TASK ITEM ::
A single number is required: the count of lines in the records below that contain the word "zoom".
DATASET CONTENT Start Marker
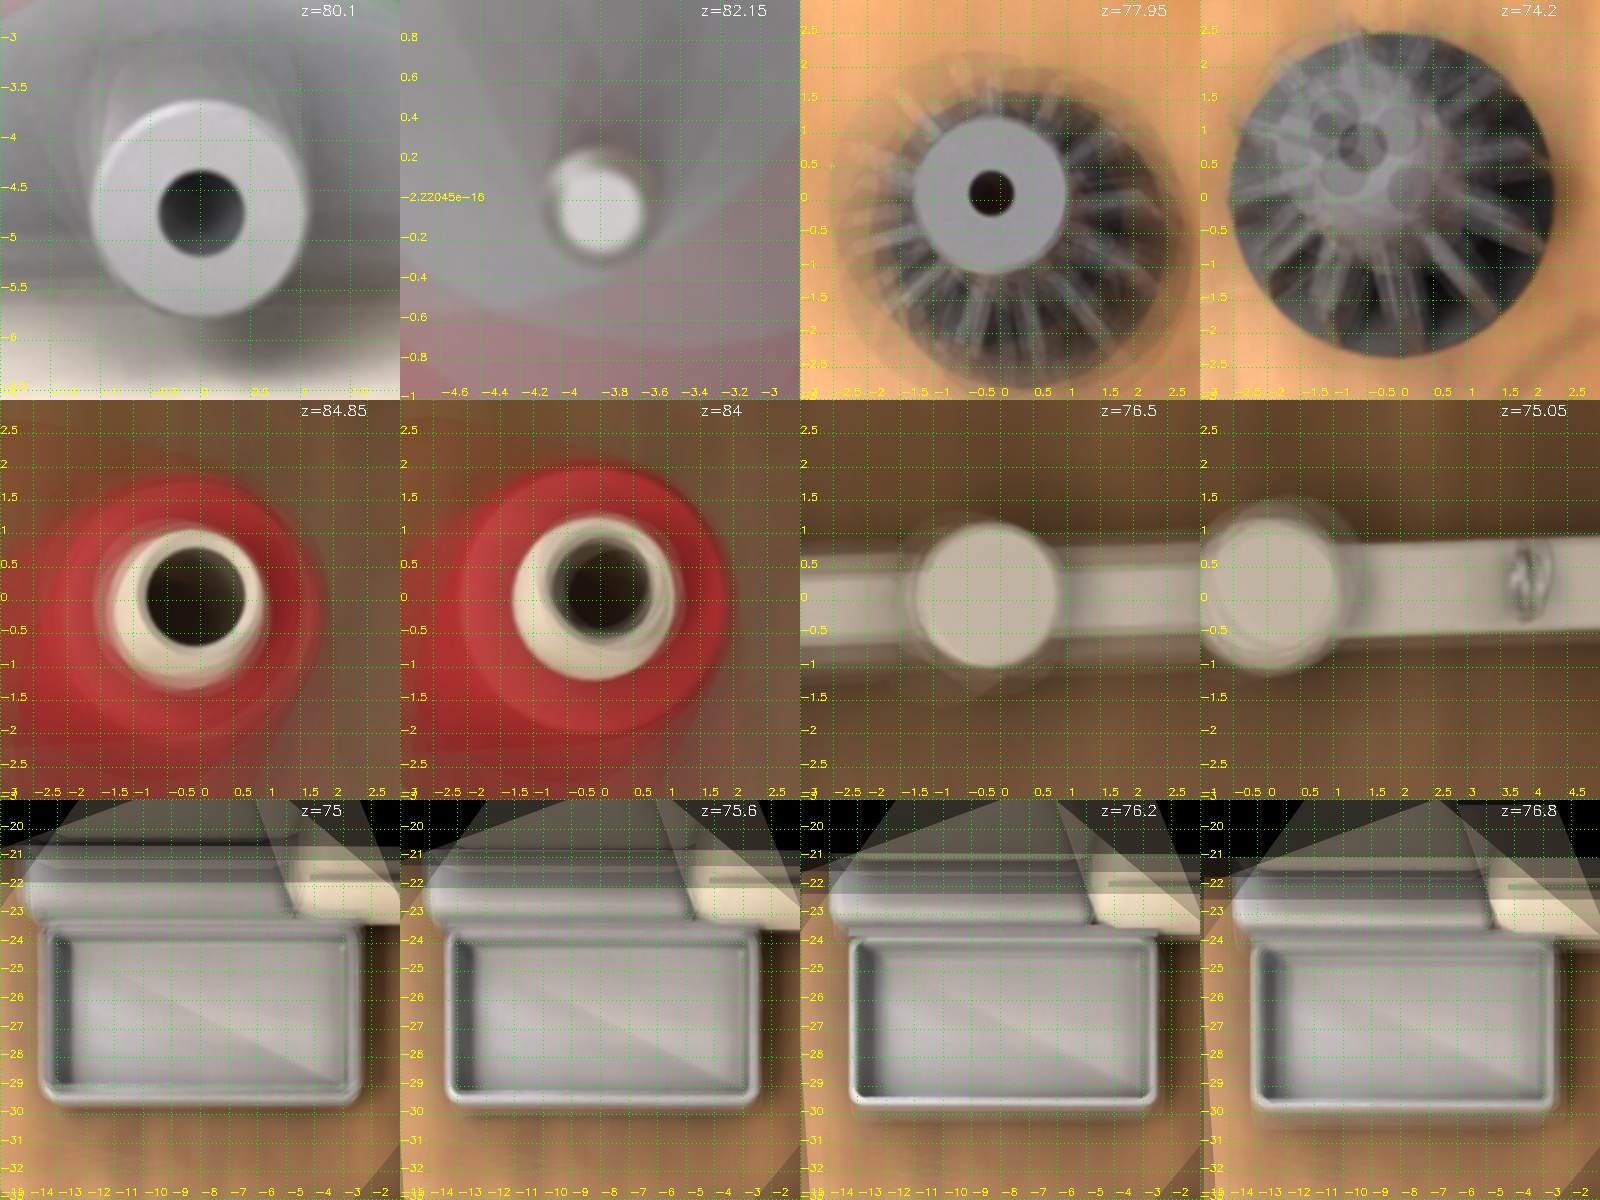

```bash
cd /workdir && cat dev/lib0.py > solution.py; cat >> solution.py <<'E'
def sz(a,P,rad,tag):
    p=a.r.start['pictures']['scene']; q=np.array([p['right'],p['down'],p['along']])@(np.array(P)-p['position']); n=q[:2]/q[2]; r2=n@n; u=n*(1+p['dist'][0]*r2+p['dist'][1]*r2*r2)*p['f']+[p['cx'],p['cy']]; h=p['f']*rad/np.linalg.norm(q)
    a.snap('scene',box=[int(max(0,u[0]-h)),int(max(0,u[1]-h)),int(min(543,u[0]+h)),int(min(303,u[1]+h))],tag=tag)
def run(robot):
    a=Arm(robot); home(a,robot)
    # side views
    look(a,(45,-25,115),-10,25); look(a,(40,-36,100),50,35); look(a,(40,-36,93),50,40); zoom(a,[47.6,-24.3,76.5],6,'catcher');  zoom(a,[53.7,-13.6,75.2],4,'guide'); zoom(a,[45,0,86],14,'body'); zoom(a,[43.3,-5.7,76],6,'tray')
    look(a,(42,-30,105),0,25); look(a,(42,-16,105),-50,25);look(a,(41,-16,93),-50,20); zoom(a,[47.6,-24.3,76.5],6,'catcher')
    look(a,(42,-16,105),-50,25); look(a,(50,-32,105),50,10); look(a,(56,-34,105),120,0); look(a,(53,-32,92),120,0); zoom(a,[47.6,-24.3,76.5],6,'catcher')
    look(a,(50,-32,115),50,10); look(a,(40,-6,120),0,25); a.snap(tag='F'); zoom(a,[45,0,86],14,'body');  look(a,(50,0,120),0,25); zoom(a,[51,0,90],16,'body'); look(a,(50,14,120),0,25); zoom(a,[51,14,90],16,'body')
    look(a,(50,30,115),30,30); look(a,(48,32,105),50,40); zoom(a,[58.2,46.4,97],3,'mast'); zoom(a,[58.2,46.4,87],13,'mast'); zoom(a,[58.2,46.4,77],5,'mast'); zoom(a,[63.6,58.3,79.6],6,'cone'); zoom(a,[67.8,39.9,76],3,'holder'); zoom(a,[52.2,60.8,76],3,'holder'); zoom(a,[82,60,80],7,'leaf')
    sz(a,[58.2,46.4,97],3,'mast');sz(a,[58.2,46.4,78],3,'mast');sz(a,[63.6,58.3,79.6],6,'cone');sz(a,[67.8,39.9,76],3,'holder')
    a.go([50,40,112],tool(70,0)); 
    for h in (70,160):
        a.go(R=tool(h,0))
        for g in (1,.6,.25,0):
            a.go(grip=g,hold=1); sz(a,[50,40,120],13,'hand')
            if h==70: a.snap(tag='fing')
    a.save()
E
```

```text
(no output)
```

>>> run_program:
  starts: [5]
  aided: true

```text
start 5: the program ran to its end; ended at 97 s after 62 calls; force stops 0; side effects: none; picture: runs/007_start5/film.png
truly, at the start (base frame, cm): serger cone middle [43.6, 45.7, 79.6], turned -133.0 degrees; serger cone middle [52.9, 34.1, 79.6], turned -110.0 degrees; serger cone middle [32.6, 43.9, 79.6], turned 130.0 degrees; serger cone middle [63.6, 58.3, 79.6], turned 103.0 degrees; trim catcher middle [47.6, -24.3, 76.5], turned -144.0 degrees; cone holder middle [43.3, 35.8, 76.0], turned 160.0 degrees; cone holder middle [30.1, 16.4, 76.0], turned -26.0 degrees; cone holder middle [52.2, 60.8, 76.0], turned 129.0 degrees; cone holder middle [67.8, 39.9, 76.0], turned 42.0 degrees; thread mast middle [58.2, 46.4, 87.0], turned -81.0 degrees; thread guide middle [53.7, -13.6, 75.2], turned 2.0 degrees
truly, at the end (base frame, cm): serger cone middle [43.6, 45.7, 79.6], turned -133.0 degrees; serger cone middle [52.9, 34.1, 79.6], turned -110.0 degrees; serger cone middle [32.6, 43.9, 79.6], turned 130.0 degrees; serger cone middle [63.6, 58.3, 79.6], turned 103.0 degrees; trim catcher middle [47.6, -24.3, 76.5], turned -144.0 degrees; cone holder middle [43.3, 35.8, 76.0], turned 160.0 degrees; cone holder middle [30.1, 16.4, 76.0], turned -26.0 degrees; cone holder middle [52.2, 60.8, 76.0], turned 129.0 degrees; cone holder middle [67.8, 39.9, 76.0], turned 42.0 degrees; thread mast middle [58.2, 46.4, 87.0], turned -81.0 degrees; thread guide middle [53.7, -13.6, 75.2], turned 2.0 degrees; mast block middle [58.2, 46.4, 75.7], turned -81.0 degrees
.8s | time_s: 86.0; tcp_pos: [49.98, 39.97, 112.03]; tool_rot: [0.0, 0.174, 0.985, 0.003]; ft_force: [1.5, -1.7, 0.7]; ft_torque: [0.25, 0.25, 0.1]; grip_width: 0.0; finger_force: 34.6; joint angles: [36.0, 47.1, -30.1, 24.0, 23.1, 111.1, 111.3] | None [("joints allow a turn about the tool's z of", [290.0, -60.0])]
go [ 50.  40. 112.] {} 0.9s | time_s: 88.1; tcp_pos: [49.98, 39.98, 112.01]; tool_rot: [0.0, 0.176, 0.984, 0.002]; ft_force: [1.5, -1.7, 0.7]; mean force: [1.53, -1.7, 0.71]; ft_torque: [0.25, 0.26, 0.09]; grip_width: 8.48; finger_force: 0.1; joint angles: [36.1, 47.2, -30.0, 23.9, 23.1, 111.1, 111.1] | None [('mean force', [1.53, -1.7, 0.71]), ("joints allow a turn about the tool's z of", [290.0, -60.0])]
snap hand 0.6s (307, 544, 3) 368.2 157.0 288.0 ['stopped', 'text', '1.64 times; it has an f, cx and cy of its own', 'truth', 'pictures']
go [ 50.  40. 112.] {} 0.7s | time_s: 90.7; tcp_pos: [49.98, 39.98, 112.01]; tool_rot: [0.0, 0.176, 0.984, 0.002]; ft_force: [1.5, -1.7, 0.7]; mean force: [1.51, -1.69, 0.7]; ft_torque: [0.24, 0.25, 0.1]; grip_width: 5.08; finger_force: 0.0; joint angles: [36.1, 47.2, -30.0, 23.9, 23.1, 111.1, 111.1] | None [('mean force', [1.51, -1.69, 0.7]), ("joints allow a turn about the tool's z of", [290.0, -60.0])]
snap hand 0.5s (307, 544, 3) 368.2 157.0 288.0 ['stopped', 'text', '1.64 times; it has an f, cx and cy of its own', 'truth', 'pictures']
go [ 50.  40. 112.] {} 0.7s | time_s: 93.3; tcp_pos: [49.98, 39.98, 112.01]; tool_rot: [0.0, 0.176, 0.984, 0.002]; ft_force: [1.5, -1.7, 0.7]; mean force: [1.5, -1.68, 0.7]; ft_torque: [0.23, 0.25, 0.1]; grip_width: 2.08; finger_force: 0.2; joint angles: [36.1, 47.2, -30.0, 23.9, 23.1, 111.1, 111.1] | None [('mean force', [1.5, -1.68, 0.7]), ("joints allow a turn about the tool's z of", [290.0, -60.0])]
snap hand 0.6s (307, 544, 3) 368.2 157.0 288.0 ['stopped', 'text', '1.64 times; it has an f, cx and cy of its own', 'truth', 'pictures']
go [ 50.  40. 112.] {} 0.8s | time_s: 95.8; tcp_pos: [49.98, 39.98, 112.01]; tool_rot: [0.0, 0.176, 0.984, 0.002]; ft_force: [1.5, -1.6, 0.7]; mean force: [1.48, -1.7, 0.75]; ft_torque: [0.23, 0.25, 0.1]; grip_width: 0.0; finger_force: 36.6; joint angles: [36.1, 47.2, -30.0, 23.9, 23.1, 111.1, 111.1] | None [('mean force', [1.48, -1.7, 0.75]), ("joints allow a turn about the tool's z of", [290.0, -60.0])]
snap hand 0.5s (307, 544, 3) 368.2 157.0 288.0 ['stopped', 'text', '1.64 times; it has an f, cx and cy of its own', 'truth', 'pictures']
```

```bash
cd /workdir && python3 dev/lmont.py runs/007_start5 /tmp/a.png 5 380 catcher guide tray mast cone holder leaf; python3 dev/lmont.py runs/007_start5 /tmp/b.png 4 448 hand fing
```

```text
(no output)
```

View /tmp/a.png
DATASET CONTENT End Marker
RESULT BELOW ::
5